No one clearly delineated mechanism defines how biliary obstruction specifically predisposes one to infectious complications. One theory suggests that Kupffer cell metabolism is diminished in the presence of biliary obstruction. This leads to bacterial overgrowth with inability of the existing Kupffer cells to clear the bacteria and bacterial products adequately. Bacteria can then translocate to the systemic circulation through the hepatic–sinusoid tight junctions. In addition, IgA production is limited by biliary obstruction. Clinically, the presence of bacteria in the biliary tree does not translate into cholangitis, but the combination of biliary obstruction and increased pressure in the biliary system determines a cascade of events that can often lead to acute cholangitis.
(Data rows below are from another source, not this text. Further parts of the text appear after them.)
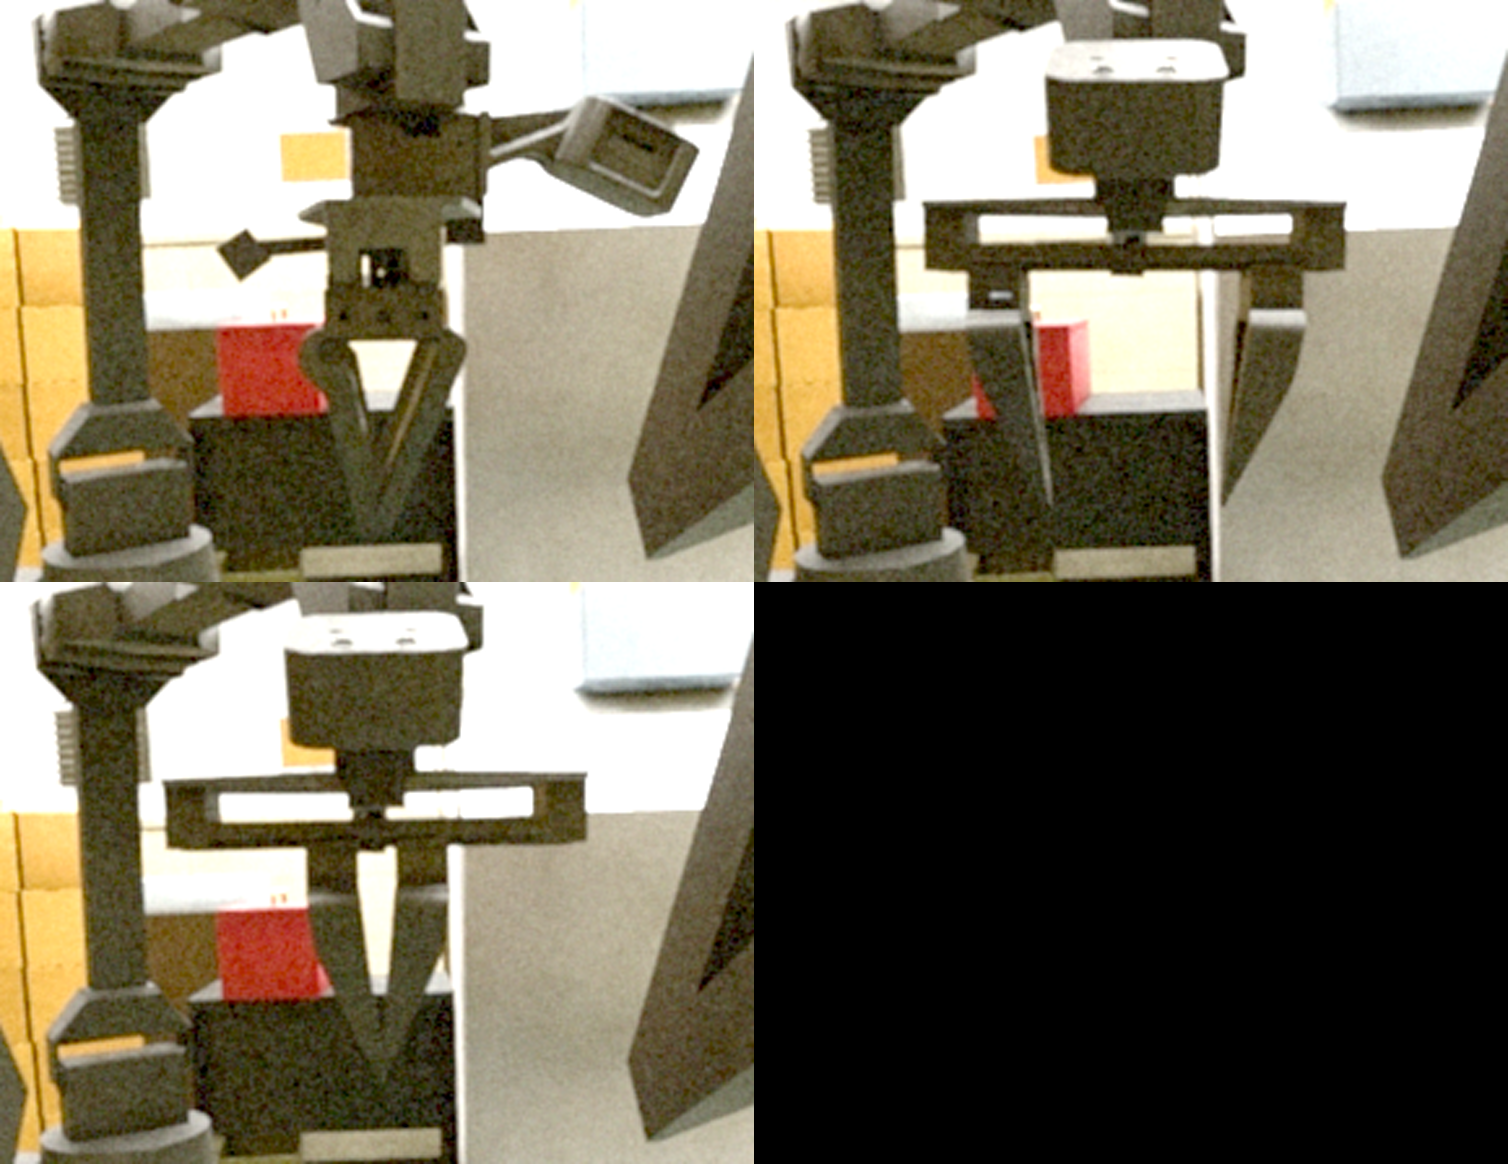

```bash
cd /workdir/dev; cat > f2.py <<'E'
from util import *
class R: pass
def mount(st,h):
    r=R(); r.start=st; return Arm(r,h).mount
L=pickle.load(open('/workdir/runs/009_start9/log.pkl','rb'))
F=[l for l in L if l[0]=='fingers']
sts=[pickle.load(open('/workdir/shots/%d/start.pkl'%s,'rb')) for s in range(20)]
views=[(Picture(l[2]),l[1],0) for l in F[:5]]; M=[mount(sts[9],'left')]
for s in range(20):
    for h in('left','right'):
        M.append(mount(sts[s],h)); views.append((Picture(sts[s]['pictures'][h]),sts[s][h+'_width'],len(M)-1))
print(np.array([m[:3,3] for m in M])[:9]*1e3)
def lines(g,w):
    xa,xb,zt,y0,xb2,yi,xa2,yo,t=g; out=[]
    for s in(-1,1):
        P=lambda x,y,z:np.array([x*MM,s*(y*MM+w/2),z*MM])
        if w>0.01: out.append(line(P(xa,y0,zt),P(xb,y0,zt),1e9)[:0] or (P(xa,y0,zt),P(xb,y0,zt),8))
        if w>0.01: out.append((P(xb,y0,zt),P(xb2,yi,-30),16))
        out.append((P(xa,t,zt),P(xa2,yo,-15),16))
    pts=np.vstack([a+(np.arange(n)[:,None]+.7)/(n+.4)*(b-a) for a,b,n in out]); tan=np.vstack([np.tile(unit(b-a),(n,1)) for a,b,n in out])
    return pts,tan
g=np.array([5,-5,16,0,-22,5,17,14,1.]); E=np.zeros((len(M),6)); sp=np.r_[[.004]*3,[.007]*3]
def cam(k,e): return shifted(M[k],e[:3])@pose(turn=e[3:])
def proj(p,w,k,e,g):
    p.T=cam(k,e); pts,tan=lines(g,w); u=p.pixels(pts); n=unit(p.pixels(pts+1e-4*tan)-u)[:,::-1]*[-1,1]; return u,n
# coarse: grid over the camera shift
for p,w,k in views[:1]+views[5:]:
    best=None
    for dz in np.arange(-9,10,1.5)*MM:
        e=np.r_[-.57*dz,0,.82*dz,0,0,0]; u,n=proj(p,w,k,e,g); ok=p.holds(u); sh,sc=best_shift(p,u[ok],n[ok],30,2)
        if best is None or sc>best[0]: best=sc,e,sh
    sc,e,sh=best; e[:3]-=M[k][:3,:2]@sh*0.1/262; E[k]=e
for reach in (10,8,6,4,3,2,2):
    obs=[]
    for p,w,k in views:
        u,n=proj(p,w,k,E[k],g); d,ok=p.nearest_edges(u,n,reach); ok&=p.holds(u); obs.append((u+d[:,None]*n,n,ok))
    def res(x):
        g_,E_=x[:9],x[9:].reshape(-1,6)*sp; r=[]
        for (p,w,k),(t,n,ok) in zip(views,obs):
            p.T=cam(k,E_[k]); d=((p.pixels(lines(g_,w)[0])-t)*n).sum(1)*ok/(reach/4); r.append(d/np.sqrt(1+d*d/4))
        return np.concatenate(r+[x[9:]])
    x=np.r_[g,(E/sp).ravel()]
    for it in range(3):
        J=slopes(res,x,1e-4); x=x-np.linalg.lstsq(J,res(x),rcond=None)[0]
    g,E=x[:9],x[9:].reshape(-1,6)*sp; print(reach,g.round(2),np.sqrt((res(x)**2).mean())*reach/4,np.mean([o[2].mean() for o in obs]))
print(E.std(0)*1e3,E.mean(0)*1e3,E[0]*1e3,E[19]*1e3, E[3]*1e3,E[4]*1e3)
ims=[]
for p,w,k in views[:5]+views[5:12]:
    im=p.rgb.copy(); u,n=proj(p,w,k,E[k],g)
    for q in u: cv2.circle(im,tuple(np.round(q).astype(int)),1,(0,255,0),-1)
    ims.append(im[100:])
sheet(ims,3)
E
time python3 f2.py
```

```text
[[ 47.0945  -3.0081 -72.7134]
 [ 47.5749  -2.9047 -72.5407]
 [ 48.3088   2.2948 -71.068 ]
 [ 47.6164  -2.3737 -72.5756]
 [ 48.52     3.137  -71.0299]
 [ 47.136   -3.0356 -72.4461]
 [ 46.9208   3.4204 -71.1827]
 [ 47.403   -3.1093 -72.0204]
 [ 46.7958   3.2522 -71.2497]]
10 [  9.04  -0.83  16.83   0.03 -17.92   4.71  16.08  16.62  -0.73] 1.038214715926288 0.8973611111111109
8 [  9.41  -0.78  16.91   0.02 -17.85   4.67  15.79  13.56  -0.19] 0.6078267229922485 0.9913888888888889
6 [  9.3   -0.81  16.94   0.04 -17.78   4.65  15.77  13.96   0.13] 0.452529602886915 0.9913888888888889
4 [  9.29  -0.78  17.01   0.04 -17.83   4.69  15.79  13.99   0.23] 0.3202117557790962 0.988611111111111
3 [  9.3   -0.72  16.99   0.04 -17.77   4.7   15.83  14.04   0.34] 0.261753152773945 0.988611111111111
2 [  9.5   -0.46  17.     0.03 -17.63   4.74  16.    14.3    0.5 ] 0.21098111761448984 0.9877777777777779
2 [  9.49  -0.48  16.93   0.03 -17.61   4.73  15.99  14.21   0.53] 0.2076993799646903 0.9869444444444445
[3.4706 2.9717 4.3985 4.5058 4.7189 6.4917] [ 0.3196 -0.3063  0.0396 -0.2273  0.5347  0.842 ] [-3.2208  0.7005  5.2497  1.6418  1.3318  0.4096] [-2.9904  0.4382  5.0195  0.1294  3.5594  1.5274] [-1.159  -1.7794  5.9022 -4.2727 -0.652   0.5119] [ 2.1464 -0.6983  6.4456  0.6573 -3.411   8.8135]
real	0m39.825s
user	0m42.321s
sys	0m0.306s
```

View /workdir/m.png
INFECTIONS IN BILIARY SURGERY
Human bile is typically sterile but may become infected in the presence of gallbladder and common bile duct stones or intrinsic or extrinsic inflammatory or neoplastic diseases leading to obstruction. The pathophysiology of infection is due either to translocation of intestinal pathogens via the portal system or more commonly due to biliary intervention with incomplete drainage. Any invasive endoscopic, radiologic, or surgical procedure on the hepatobiliary system interferes with the usual host defense mechanism, and the introduction of an indwelling biliary stent through any means constitutes a foreign body within the biliary system. Biliary–enteric anastomosis, sphincterotomy and sphincteroplasty, disruption of blood supply either locally to the liver and biliary tree or systemically (shock), blood transfusions, and the immune status of the patient are all additional important contributors to the development of an ascending biliary infection.